The journey sounds idyllic — wide open spaces, the stars as your night light, buffaloes begging you to shoot them, fish practically jumping on your hook.

“They probably did enjoy the adventure,” says Reeve, “but while we tend to think of hunting and fishing as recreational, for them it wasn’t just recreation, it was survival.”

And even though they were on God’s errand — scouting out a place where the Latter-day Saints could practice their religion without outside interference — 143 men on the open road, or trail, without female supervision, led to the inevitable Going Too Far.

By May 29, just east of today’s Wyoming border — almost exactly halfway into the journey — Brigham Young had seen enough.

As they were about to leave that morning, the Latter-day Saint leader said, probably literally, hold your horses.

The tongue-lashing he delivered for the next couple of hours is recorded in Clayton’s journal, all 4,427 words of it (the man was prolific; I’d like to know how he captured it all without a tape recorder).

This is how Brigham began: “This morning I feel like preaching a little, and shall take for my text, ‘That as to pursuing our journey with this company with the spirit they possess, I am about to revolt against it.’ … Consequently, I am in no hurry.”

English translation: if they didn’t shape up they weren’t going anywhere.

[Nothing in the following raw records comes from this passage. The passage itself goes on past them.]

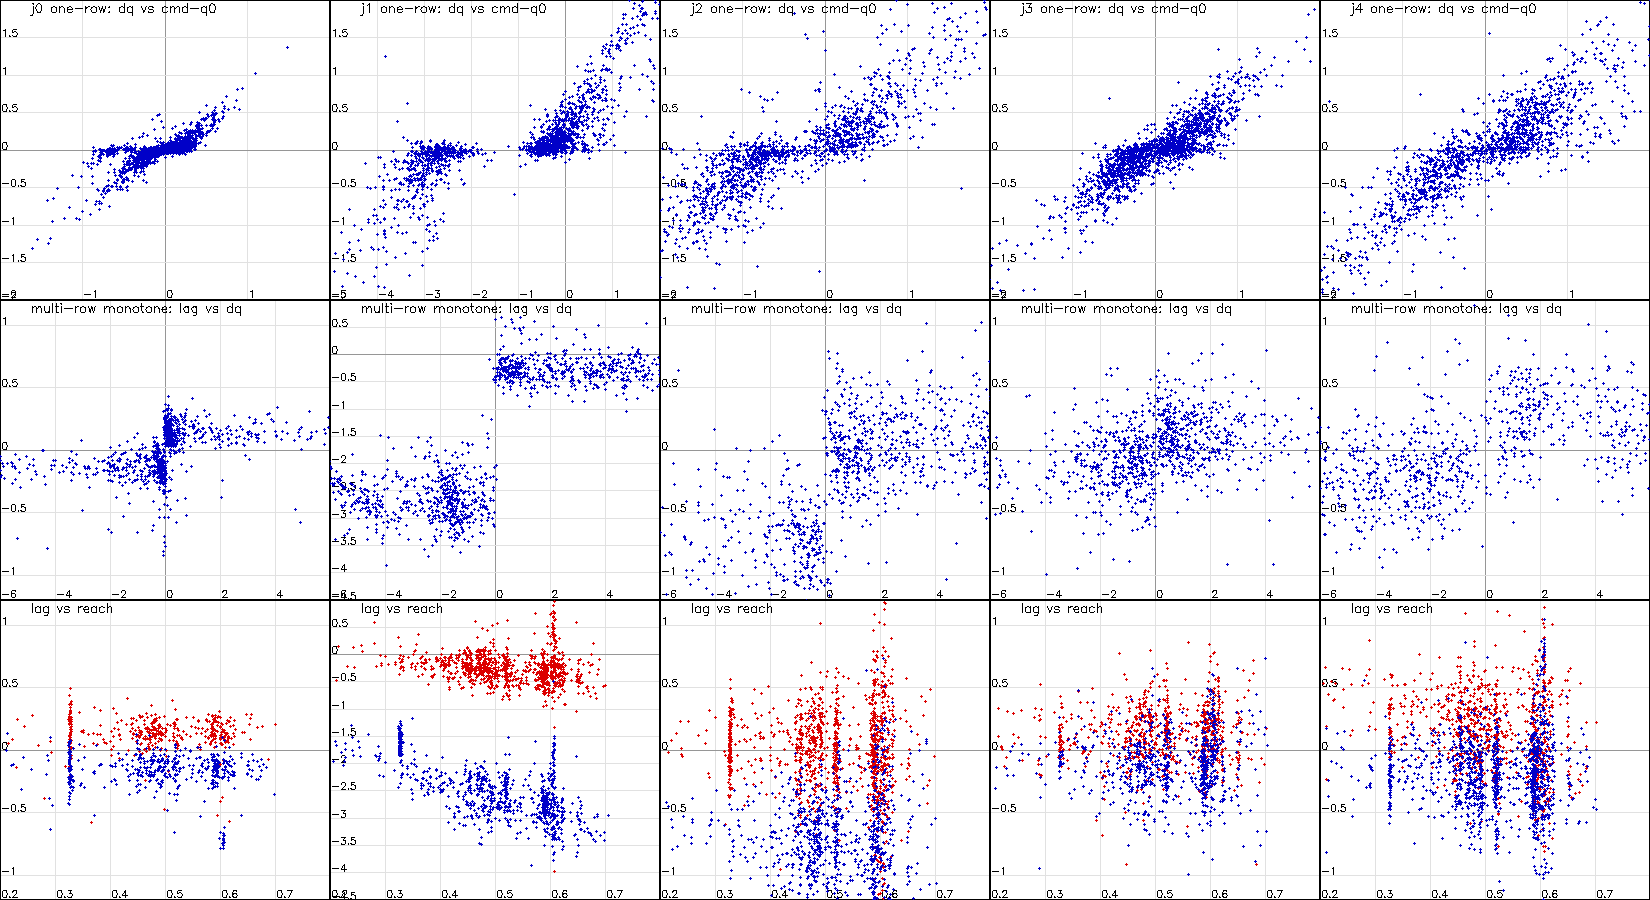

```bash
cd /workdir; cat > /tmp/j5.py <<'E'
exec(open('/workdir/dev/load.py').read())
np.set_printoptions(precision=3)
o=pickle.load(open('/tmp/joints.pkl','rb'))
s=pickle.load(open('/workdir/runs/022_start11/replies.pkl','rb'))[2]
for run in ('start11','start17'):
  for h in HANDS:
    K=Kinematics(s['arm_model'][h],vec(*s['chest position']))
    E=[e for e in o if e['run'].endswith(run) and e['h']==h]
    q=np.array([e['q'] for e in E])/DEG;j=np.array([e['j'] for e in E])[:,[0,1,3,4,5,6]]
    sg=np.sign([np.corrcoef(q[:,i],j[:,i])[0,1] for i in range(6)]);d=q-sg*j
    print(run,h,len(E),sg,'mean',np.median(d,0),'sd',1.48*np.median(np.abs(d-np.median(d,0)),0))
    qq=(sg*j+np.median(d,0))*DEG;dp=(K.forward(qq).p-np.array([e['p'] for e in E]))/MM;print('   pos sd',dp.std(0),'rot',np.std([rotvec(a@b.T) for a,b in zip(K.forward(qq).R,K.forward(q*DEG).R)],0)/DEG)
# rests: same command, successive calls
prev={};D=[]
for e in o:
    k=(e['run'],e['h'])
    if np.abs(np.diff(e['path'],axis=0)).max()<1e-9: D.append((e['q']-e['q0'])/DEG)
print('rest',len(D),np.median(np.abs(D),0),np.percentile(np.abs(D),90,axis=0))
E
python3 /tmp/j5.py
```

Brigham Young continued, “Nobody has told me what has been going on in the camp, but I have known it all the while. I have been watching its movements, its influence, its effects, and I know the result if it is not put a stop to.”

He listed card-playing, checkers, dominoes, staying up till midnight, quarreling, dancing (yes, dancing) and profane language among the things that were causing discord. He came down especially hard on making fun of others. “Some of you are very fond of passing jokes, and will carry your jokes very far,” he said. “But will you take a joke? If you do not want to take a joke, don’t give a joke to your brethren.”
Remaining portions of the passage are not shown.